Wang juga menegaskan bahwa ada aneka proses pengembangan dalam megaproyek BRI itu. Hal itu memerlukan proses dan tidak dapat diwujudkan dalam sekejap. ”Anda tidak bisa sampai di sana dalam satu langkah dan tidak dapat dihindari sekiranya dalam proses pengembangan itu akan timbul sejumlah kekhawatiran. Jadi, kami menyambut semua pihak untuk datang dengan saran yang membangun,” katanya.
Megaproyek BRI adalah prakarsa kunci Presiden China Xi Jinping. Melalui BRI itu, Pemerintah China ingin menghidupkan kembali jalur sutra kuno yang menghubungkan China dengan wilayah Asia, Eropa, dan wilayah lebih luas melalui belanja infrastruktur-infrastruktur raksasa.
Namun, BRI mengundang kontroversi di negara-negara Barat, khususnya Amerika Serikat (AS). Pemerintah AS menilai BRI hanyalah alat bagi China untuk memperluas pengaruhnya dan menjebak negara-negara yang menerima proyek itu dengan utang yang tidak berkelanjutan melalui proyek-proyek yang tidak transparan.
Washington, antara lain, mengambil sikap kritis atas langkah Italia mengikat kerja sama dengan China dalam program BRI itu. Italia adalah negara anggota pertama G-7 yang mengadopsi BRI. Adapun negara lain yang memikirkan kembali dalam-dalam akibat dampak utang dari BRI antara lain Sri Lanka dan Malaysia.
Tahun lalu, Sri Lanka harus memberikan sewa 99 tahun atas pelabuhan lautnya kepada otoritas China setelah Pemerintah Sri Lanka tidak mampu membayar pinjaman untuk proyek senilai 1,4 miliar dollar AS dalam BRI itu.

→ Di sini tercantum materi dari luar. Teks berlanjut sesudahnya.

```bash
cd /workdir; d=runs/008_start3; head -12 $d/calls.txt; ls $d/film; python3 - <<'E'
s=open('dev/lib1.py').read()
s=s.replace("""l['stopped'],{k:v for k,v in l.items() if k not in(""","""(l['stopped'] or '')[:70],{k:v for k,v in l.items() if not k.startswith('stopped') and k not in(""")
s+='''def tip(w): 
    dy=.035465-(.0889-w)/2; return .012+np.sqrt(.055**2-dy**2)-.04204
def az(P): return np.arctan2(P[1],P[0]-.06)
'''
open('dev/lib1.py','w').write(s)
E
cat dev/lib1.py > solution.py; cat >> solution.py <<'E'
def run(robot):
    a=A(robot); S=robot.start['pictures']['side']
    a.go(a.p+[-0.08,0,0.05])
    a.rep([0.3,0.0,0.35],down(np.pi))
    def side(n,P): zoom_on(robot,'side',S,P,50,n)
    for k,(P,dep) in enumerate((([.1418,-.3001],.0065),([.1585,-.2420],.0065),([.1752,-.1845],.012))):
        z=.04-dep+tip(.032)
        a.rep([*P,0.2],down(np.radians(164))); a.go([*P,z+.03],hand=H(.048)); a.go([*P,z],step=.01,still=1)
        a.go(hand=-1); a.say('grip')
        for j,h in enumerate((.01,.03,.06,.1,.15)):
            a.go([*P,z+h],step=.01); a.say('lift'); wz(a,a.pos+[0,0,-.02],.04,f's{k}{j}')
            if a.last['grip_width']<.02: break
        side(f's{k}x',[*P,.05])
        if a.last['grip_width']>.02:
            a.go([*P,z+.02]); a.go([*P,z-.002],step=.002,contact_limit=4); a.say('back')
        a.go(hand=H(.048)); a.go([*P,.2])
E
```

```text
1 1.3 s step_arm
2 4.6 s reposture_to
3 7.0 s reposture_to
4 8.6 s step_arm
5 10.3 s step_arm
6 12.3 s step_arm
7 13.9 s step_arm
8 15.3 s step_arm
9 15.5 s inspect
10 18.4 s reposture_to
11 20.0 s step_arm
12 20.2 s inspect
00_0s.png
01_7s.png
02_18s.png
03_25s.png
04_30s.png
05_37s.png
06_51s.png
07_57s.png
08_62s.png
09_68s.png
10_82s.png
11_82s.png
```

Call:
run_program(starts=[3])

Wang membalas kritik atas BRI dengan mengatakan bahwa mereka yang tidak mampu melakukan sesuatu dengan baik tidak seharusnya mencegah orang lain melakukannya. ”Mentalitas semacam ini tidak konstruktif dan tidak membantu orang lain,” kata Wang.
AS tak akan hadir
Jumlah pemimpin negara yang hadir dalam KTT BRI tahun ini bakal lebih banyak dibandingkan dengan tahun sebelumnya. Jumlah pemimpin yang hadir dalam forum itu pada tahun lalu hanya 29 negara. Tahun ini, ada penambahan delapan pemimpin negara.
Selain mitra dekat China, seperti Rusia dan Pakistan, hadir pula perwakilan petinggi Italia, Swiss, dan Austria. Perwakilan Pemerintah AS menyatakan, negaranya tidak akan mengirimkan pejabat tingkat tinggi dalam forum itu. Washington masih bergeming dengan kritik atas praktik pemberian pinjaman dalam megaproyek itu.
”Otoritas AS tidak memiliki rencana untuk mengirim pejabat tingkat tinggi dari Washington dalam KTT BRI,” kata juru bicara Kedutaan AS untuk China di Beijing. ”Kami mengajak semua negara untuk memastikan bahwa inisiatif diplomasi ekonomi mereka (China) sesuai dengan norma dan standar yang dapat diterima secara internasional, mempromosikan pembangunan berkelanjutan, dan bersifat inklusif, serta mengedepankan tata kelola pemerintahan yang baik serta melibatkan lembaga-lembaga ekonomi yang kuat.”
Namun, sebagaimana diungkapkan Wang, bakal ada perwakilan Pemerintah AS dalam KTT itu. Perwakilan itu terdiri dari diplomat, pejabat negara bagian, eksekutif, dan akademisi. ”Kami terbuka dengan negara mana pun yang tertarik ambil bagian. Jika AS tertarik atau tidak, hal itu terserah kepada mereka,” ujarnya.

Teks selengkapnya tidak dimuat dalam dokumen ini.